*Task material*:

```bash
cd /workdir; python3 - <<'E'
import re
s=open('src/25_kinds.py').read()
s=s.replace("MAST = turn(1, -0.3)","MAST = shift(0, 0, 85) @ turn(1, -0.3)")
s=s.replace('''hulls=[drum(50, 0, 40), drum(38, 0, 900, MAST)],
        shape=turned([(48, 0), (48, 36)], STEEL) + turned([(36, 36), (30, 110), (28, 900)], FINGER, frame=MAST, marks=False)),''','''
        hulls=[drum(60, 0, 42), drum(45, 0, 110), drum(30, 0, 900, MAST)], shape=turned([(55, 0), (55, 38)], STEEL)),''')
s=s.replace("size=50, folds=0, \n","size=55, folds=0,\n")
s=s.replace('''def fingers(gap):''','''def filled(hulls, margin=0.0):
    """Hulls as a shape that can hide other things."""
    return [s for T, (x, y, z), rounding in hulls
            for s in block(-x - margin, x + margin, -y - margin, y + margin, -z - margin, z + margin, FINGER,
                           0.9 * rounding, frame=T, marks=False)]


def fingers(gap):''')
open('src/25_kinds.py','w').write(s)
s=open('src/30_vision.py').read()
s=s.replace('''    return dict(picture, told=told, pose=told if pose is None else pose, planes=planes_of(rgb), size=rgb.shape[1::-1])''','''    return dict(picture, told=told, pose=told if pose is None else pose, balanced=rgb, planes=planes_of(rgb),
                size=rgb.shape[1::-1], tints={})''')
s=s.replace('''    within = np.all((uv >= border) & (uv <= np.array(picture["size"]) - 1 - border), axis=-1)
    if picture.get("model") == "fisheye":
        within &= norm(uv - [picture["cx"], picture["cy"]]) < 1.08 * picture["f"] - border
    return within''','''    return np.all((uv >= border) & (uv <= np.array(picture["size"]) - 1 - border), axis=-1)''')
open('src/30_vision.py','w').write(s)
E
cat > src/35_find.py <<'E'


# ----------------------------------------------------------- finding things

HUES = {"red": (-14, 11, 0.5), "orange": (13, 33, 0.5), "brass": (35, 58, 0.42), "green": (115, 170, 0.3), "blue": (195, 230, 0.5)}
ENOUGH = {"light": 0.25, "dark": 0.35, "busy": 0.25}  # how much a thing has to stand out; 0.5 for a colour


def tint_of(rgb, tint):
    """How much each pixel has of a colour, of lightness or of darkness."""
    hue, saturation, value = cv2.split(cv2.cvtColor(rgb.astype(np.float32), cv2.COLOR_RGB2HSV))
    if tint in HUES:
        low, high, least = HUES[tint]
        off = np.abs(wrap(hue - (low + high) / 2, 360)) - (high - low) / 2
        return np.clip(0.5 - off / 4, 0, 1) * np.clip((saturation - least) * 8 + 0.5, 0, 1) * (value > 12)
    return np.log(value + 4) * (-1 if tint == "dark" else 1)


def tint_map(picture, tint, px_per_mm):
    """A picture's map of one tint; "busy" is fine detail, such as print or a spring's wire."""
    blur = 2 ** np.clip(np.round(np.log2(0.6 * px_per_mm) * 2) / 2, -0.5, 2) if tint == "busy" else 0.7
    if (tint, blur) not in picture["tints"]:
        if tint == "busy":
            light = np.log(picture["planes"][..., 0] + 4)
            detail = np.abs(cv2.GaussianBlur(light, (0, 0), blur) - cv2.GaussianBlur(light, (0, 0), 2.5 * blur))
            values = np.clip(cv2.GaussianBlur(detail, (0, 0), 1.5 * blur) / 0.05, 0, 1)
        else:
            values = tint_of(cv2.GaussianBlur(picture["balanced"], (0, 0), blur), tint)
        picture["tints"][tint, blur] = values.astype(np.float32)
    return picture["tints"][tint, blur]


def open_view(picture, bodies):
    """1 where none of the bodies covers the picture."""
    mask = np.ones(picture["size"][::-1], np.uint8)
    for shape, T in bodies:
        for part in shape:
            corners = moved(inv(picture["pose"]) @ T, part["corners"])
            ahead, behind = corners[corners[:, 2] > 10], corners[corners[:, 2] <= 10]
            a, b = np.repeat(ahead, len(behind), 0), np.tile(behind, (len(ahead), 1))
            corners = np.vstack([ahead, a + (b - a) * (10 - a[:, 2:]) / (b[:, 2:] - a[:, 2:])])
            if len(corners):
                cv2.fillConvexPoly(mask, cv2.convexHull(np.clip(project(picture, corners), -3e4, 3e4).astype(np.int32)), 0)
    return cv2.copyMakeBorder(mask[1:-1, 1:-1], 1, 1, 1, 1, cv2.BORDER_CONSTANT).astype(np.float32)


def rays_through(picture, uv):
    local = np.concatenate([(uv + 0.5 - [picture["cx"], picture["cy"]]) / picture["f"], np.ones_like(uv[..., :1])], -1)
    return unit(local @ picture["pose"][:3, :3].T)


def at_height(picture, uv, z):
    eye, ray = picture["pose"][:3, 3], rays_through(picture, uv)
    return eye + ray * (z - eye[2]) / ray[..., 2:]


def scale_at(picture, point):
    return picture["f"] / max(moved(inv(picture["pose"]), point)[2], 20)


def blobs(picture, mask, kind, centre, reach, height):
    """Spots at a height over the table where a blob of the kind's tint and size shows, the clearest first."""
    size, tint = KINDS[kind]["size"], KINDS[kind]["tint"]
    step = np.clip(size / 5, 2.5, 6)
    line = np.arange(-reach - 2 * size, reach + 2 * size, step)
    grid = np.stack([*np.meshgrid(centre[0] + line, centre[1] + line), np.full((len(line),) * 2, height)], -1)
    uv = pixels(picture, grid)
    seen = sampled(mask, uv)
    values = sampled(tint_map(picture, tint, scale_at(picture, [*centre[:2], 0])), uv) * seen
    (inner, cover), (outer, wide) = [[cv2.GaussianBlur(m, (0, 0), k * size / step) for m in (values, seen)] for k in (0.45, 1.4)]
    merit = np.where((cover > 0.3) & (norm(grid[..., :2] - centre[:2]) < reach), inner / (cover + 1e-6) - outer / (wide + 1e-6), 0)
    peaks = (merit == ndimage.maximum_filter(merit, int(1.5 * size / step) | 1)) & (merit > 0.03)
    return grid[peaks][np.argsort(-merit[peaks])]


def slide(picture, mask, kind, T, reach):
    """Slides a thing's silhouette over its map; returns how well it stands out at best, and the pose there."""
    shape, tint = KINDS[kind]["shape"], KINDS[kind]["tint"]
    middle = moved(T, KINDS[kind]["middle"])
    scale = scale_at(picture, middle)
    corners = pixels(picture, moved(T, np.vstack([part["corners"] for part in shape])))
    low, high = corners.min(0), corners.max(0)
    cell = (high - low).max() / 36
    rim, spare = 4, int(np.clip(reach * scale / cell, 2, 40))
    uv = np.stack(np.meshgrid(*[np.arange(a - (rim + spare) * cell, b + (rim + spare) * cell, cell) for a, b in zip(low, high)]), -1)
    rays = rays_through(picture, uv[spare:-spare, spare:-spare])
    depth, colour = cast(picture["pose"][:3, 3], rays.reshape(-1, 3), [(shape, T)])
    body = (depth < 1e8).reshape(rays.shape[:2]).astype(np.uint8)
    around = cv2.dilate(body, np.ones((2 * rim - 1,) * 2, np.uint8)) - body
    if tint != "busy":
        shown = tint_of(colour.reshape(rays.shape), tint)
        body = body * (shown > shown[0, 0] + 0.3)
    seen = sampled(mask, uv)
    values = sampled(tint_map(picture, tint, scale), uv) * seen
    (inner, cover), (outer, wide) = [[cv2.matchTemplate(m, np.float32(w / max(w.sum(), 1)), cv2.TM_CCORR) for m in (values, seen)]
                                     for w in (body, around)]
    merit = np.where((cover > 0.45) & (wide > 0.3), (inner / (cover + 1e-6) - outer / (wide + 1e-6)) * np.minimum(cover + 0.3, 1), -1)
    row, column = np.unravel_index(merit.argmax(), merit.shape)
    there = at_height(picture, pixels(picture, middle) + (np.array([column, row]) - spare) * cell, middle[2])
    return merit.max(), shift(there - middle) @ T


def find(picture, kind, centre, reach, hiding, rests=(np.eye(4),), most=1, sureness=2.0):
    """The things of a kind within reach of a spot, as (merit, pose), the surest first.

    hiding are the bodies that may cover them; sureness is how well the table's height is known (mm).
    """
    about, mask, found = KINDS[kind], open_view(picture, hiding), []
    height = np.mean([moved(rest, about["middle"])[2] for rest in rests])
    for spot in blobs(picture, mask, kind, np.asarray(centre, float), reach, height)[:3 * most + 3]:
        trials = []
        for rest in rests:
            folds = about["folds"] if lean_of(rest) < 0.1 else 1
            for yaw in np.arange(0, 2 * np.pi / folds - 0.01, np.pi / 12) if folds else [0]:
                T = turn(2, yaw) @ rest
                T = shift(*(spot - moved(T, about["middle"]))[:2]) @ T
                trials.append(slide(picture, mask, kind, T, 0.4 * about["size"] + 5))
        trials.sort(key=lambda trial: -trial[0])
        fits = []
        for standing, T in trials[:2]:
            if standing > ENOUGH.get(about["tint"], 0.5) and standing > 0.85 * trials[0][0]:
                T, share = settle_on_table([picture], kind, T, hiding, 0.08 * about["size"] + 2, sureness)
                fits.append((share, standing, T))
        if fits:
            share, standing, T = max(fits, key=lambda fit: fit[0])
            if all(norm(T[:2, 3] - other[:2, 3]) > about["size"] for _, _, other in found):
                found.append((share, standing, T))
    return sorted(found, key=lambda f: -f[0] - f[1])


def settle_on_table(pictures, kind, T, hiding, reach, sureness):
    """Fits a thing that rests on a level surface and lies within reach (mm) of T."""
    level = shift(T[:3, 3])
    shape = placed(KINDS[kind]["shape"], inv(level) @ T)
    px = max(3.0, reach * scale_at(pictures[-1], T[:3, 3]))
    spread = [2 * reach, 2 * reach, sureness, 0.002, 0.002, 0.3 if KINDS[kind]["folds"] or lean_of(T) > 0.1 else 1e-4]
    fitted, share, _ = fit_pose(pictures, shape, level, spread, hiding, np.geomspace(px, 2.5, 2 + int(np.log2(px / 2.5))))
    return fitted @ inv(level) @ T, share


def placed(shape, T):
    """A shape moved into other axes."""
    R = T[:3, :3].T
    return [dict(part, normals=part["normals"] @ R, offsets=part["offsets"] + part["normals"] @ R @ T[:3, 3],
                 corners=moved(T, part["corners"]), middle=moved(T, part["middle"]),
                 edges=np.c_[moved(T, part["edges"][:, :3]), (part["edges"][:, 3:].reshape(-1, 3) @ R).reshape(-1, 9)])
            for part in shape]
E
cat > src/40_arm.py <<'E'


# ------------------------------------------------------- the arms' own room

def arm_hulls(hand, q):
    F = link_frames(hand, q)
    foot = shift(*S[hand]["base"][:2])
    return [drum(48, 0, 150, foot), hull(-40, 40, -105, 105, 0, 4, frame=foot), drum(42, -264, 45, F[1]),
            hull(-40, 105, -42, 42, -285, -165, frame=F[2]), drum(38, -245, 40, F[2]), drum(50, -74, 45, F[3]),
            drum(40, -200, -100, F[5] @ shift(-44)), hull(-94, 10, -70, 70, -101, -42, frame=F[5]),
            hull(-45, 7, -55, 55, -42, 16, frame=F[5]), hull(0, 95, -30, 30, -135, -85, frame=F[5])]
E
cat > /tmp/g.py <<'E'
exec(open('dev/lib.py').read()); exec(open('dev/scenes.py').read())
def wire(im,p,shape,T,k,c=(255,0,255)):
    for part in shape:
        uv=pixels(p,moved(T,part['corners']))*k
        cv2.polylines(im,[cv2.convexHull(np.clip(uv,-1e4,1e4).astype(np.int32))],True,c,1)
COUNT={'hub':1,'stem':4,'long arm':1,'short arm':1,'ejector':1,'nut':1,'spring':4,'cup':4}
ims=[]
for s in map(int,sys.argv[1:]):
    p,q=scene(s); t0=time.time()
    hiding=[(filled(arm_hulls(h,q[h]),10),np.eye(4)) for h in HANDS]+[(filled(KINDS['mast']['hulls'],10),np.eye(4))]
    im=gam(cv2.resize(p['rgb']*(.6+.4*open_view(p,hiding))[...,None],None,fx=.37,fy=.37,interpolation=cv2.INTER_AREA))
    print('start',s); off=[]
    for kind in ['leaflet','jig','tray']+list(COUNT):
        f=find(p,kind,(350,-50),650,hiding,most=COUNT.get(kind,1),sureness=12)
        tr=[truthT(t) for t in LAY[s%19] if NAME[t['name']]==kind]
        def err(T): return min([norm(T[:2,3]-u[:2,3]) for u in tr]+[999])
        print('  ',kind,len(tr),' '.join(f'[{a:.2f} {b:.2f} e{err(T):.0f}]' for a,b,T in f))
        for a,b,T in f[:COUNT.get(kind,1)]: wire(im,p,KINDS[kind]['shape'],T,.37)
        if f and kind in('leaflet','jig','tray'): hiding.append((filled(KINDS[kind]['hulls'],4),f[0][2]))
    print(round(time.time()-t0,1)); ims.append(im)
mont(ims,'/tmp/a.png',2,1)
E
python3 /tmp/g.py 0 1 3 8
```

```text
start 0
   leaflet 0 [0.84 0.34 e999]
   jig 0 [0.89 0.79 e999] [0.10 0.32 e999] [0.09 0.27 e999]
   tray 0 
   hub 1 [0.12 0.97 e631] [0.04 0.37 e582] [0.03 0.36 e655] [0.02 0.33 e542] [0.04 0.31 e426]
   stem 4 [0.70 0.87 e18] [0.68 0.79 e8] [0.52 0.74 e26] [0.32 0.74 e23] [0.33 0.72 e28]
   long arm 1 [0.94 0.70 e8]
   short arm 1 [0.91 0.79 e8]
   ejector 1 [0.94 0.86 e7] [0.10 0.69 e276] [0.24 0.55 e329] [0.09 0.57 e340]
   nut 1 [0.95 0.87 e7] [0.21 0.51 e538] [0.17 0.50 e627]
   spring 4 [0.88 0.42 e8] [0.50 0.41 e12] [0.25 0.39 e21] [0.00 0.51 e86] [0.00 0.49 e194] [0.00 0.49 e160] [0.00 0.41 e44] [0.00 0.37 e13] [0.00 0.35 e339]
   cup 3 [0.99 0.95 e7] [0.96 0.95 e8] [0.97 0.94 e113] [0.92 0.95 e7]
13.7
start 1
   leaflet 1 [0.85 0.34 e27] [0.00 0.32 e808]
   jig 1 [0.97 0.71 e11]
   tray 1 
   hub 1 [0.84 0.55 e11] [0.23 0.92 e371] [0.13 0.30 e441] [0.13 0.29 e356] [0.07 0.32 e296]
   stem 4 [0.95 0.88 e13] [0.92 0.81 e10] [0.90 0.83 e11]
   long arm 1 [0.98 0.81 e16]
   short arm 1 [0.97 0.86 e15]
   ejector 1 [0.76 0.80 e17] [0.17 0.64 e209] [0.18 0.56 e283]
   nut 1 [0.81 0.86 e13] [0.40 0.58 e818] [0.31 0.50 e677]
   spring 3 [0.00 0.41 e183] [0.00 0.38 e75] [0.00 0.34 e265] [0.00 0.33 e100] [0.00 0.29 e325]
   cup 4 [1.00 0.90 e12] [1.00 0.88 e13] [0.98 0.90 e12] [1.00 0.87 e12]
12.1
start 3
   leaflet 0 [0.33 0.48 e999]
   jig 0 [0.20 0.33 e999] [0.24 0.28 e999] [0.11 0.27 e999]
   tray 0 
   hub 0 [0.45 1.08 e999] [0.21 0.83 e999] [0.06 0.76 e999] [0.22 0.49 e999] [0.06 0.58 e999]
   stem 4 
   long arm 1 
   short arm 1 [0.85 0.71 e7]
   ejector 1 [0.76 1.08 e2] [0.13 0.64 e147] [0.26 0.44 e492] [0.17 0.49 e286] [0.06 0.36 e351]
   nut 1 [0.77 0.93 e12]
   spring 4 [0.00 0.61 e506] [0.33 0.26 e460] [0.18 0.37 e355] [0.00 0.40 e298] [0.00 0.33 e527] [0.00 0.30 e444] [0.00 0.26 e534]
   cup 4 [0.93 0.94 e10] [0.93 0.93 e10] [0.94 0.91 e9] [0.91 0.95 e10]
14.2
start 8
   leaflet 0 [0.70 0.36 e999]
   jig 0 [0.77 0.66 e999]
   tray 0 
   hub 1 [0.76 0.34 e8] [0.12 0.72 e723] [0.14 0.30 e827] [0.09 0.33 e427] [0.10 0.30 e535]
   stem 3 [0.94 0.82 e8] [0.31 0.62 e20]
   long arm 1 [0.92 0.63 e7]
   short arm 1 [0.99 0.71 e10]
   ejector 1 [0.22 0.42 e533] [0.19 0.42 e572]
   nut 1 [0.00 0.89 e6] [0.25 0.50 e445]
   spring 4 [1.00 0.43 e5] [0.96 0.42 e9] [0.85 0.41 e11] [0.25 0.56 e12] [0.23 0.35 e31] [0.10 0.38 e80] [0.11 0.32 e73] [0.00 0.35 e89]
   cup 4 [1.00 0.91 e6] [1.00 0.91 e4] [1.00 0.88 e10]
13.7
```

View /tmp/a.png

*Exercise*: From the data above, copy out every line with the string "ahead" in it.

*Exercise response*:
            ahead, behind = corners[corners[:, 2] > 10], corners[corners[:, 2] <= 10]
            a, b = np.repeat(ahead, len(behind), 0), np.tile(behind, (len(ahead), 1))
            corners = np.vstack([ahead, a + (b - a) * (10 - a[:, 2:]) / (b[:, 2:] - a[:, 2:])])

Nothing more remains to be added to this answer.